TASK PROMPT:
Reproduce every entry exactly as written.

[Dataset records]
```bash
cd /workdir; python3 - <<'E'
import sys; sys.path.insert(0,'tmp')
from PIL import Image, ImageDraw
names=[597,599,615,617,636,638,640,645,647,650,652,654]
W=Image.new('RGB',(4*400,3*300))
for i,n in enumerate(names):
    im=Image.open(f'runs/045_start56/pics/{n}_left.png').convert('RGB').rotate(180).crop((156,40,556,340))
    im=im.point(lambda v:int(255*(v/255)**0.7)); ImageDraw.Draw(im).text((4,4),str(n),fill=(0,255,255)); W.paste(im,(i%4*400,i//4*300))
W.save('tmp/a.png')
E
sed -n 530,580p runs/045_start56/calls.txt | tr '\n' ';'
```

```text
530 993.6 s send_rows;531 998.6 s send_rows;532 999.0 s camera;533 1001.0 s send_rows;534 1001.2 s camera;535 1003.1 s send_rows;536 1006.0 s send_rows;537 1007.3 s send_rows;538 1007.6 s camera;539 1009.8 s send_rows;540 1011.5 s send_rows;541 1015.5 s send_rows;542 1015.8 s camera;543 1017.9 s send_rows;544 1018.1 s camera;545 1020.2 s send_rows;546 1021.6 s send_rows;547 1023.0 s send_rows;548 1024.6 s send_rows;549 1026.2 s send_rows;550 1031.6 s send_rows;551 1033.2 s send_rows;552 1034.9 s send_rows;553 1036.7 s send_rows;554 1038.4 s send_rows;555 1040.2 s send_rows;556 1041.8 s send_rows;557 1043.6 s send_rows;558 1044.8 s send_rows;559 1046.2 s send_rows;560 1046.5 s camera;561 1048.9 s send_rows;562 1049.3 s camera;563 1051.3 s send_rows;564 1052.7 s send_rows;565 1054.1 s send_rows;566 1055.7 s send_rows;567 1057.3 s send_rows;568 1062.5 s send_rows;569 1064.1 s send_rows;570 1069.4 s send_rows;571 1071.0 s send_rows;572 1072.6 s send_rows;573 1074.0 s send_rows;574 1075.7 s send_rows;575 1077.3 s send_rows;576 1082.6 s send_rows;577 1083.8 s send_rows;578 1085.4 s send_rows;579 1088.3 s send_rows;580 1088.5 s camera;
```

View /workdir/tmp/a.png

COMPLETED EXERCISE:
```bash
cd /workdir; python3 - <<'E'
import sys; sys.path.insert(0,'tmp')
from PIL import Image, ImageDraw
names=[597,599,615,617,636,638,640,645,647,650,652,654]
W=Image.new('RGB',(4*400,3*300))
for i,n in enumerate(names):
    im=Image.open(f'runs/045_start56/pics/{n}_left.png').convert('RGB').rotate(180).crop((156,40,556,340))
    im=im.point(lambda v:int(255*(v/255)**0.7)); ImageDraw.Draw(im).text((4,4),str(n),fill=(0,255,255)); W.paste(im,(i%4*400,i//4*300))
W.save('tmp/a.png')
E
sed -n 530,580p runs/045_start56/calls.txt | tr '\n' ';'
```

```text
530 993.6 s send_rows;531 998.6 s send_rows;532 999.0 s camera;533 1001.0 s send_rows;534 1001.2 s camera;535 1003.1 s send_rows;536 1006.0 s send_rows;537 1007.3 s send_rows;538 1007.6 s camera;539 1009.8 s send_rows;540 1011.5 s send_rows;541 1015.5 s send_rows;542 1015.8 s camera;543 1017.9 s send_rows;544 1018.1 s camera;545 1020.2 s send_rows;546 1021.6 s send_rows;547 1023.0 s send_rows;548 1024.6 s send_rows;549 1026.2 s send_rows;550 1031.6 s send_rows;551 1033.2 s send_rows;552 1034.9 s send_rows;553 1036.7 s send_rows;554 1038.4 s send_rows;555 1040.2 s send_rows;556 1041.8 s send_rows;557 1043.6 s send_rows;558 1044.8 s send_rows;559 1046.2 s send_rows;560 1046.5 s camera;561 1048.9 s send_rows;562 1049.3 s camera;563 1051.3 s send_rows;564 1052.7 s send_rows;565 1054.1 s send_rows;566 1055.7 s send_rows;567 1057.3 s send_rows;568 1062.5 s send_rows;569 1064.1 s send_rows;570 1069.4 s send_rows;571 1071.0 s send_rows;572 1072.6 s send_rows;573 1074.0 s send_rows;574 1075.7 s send_rows;575 1077.3 s send_rows;576 1082.6 s send_rows;577 1083.8 s send_rows;578 1085.4 s send_rows;579 1088.3 s send_rows;580 1088.5 s camera;
```

View /workdir/tmp/a.png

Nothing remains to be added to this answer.